Thursday, February 16, 2012

Nebraska Blooms

Did I miss GBBD? Well, here ya go.


Is that the first hummingbird?

Actually, it's quite lovely outside. Low 40s and sunny. Our 12" of snow is now about 2-4", and will be gone this weekend. I no longer order plants--growing my old, from wild seedlings to cuttings to divisions to closet propagation. Still, shouldn't plant catalogs have seeds embedded in their pages?

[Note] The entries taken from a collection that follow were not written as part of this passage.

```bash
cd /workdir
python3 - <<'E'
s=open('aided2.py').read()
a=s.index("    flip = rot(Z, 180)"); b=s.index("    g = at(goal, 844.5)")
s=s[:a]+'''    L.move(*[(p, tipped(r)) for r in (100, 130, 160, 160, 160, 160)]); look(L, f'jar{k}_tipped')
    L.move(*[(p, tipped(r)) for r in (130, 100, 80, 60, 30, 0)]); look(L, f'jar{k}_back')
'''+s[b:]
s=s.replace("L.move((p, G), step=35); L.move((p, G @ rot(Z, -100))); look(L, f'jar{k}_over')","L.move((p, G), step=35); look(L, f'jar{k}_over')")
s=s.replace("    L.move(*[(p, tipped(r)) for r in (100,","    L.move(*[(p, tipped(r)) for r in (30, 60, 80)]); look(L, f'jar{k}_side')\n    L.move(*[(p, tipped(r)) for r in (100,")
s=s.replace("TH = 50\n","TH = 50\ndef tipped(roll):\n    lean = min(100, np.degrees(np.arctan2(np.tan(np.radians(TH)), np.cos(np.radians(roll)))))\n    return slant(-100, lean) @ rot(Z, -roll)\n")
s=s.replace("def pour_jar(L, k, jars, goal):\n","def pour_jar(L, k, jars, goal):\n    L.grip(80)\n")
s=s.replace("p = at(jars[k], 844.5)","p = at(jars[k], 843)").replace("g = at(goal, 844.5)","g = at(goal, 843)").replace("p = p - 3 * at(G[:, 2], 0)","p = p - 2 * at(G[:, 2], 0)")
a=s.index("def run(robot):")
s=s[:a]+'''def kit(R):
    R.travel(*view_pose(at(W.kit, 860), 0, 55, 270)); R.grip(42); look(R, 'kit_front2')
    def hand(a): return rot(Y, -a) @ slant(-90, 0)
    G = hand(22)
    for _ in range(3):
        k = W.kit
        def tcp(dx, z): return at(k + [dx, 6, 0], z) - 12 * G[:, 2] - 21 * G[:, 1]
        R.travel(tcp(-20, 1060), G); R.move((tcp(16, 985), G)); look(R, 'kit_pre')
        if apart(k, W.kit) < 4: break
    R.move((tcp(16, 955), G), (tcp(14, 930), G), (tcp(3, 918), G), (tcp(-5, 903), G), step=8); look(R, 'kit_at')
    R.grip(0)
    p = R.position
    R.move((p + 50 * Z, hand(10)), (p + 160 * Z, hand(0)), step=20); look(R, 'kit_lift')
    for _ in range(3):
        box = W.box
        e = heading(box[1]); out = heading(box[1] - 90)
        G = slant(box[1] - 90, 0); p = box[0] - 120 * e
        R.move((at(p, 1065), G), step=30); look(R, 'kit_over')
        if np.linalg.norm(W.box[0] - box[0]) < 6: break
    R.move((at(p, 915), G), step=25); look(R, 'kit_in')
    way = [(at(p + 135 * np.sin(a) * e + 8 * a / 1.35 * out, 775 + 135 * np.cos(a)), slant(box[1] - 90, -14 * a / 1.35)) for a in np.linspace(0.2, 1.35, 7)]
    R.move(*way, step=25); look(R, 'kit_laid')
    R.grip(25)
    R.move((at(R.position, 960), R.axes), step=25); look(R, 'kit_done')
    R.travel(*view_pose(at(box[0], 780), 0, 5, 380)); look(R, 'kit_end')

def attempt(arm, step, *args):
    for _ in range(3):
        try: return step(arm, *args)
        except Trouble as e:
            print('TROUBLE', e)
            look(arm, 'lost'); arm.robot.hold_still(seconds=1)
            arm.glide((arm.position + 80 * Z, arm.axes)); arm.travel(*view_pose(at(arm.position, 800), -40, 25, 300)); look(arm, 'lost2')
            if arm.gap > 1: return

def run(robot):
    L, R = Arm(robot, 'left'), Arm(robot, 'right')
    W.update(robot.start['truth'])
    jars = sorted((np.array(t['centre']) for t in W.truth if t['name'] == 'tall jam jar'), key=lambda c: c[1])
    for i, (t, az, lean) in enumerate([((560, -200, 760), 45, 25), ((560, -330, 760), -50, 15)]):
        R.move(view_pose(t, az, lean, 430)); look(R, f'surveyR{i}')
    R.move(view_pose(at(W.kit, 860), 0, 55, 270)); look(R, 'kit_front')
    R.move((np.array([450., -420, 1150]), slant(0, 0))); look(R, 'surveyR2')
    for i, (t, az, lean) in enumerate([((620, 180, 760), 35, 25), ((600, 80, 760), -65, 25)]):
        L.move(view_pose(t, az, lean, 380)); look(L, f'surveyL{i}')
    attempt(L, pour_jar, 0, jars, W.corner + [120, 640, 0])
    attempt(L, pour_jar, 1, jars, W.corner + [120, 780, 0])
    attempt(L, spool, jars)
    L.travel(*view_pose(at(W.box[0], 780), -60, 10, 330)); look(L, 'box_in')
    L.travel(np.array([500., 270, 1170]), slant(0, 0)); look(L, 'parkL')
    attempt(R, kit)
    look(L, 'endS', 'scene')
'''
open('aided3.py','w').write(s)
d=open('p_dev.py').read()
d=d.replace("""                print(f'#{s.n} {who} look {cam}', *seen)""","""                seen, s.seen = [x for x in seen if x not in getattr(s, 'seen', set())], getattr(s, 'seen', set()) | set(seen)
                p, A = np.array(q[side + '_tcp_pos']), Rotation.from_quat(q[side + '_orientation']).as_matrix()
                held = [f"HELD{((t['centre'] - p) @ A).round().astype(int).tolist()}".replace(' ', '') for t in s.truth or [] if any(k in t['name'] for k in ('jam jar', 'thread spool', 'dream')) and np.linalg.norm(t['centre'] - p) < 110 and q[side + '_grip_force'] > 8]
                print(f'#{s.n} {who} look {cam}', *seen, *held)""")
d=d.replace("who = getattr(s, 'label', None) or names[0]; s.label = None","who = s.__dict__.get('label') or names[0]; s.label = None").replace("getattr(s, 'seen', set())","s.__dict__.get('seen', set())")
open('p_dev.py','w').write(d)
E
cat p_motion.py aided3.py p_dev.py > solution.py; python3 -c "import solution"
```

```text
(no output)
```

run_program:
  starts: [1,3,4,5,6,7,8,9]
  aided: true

Thursday, February 9, 2012

Sketch the Shadows

My family has grown up on the prairie, in the Midwest, on land that, according to author Kathleen Norris, rubs off on us to make us feel that we don’t need to connect. Norris, who grew up and lives in North Dakota, frequently stays at upper Midwest monasteries for reflection and to continue her monastic-influenced spiritual education. These monasteries, according to Norris, often “follow silence at certain hours, but I had never before immersed myself in the kind of silence that sinks into your bones…. To live communally in silence is to admit a new power into your life. In a sense, you are merely giving silence its due. But this silence is not passive, and soon you realize that it has the power to change you.”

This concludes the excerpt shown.